Add to this the rather well-known information about Fallon running a miserable workspace, and you get a very dark portrait of the current state of a formerly sacred late night institution.

Today in wild pieces of pop culture trivia

By now most people who read Heathen are, I’m sure, aware of the SNL trio Please Don’t Destroy, which is comprised of Ben Marshall, John Higgins, and Martin Herlihy. They make jokes about the fact that Higgins and Herlihy are SNL legacies.

Higgins’ father is Steve Higgins, now the longtime announcer on Fallon’s Tonight Show, but previously a writer on SNL. Higgins also cameoed in a Timberlake monologue years ago as an obsessed fan there at the expense of his daughter, which was super funny.

Herlihy’s father is Tim Herlihy, a longtime collaborator of Adam Sandler and former writer-producer on the show.

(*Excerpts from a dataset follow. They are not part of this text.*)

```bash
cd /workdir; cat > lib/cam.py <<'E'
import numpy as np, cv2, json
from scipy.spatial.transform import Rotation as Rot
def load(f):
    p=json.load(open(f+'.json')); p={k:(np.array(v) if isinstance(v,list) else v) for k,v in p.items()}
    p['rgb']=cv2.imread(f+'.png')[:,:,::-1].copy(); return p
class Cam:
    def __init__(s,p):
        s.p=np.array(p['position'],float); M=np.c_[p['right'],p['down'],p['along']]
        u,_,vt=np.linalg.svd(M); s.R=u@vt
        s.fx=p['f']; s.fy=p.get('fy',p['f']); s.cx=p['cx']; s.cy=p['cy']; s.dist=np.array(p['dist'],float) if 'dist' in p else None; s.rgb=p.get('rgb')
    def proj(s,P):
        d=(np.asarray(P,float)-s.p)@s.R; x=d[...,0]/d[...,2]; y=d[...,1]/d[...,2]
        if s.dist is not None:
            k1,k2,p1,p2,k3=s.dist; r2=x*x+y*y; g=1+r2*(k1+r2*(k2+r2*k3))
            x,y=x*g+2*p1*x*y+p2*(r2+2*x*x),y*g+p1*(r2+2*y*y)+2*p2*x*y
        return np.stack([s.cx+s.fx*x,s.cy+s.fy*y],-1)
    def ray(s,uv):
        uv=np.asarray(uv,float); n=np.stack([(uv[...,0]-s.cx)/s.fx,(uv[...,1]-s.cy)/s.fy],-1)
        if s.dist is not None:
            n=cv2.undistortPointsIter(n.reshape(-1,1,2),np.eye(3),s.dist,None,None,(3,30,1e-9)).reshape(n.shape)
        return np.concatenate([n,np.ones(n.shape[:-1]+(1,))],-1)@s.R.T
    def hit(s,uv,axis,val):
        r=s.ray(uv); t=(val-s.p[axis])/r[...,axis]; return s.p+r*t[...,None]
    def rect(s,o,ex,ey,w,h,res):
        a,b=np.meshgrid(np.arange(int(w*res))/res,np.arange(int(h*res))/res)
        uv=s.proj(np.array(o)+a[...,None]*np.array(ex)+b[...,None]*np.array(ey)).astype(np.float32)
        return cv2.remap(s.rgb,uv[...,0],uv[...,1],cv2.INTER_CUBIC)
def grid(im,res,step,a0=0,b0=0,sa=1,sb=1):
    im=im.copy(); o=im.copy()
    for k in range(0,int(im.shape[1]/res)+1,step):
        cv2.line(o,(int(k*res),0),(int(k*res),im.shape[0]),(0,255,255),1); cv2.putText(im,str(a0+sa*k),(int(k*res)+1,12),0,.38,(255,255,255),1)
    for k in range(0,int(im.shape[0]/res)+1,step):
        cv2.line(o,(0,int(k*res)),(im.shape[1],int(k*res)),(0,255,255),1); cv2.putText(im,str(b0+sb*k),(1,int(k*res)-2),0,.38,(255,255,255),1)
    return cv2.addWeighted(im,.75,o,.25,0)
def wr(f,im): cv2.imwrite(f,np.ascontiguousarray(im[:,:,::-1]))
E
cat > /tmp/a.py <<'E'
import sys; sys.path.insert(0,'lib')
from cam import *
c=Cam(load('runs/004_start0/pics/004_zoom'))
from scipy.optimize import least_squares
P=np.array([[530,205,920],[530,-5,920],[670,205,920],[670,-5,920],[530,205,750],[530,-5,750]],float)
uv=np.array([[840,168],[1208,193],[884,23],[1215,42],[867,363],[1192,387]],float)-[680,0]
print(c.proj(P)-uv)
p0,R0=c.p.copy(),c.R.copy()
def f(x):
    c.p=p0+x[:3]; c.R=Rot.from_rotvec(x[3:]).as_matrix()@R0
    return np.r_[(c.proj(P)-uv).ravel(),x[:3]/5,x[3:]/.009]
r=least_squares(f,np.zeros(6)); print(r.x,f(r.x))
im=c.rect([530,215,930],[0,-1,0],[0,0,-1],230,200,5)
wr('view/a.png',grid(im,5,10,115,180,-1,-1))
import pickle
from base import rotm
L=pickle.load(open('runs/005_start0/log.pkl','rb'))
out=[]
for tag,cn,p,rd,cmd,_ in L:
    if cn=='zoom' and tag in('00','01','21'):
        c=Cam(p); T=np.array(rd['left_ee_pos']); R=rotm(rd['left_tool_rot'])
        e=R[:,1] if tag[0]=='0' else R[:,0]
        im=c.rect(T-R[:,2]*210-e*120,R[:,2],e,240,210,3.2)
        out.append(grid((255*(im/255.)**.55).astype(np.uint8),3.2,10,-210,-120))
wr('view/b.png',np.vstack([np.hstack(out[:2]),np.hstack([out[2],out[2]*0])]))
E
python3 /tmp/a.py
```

Sandler sketches have sometimes referenced “that Herlihy boy” as an in-joke, which at this point is hilariously ambiguous.

Ben Marshall, though, is just a regular guy as noted in this PDD skit with Dakota Johnson about nepo babies.

So, you’d be forgiven for assuming that the SNL kids would’ve known each other for years… and yet NO. In fact, it was Marshall who introduced them to each other when all 3 were at NYU:

The trio met on the NYU comedy scene in 2017; Marshall and Herlihy were enrolled there as film students, while Higgins majored in acting and English. It was Marshall who first introduced Herlihy to Higgins, sensing the two shared a comic sensibility. Unbeknownst to him, they shared more than that — both Herlihy and Higgins are the sons of SNL writing legends.

How’d it come up? Like was it, “oh, what’s your dad do?” “Oh, he worked at SNL” “NO WAY!”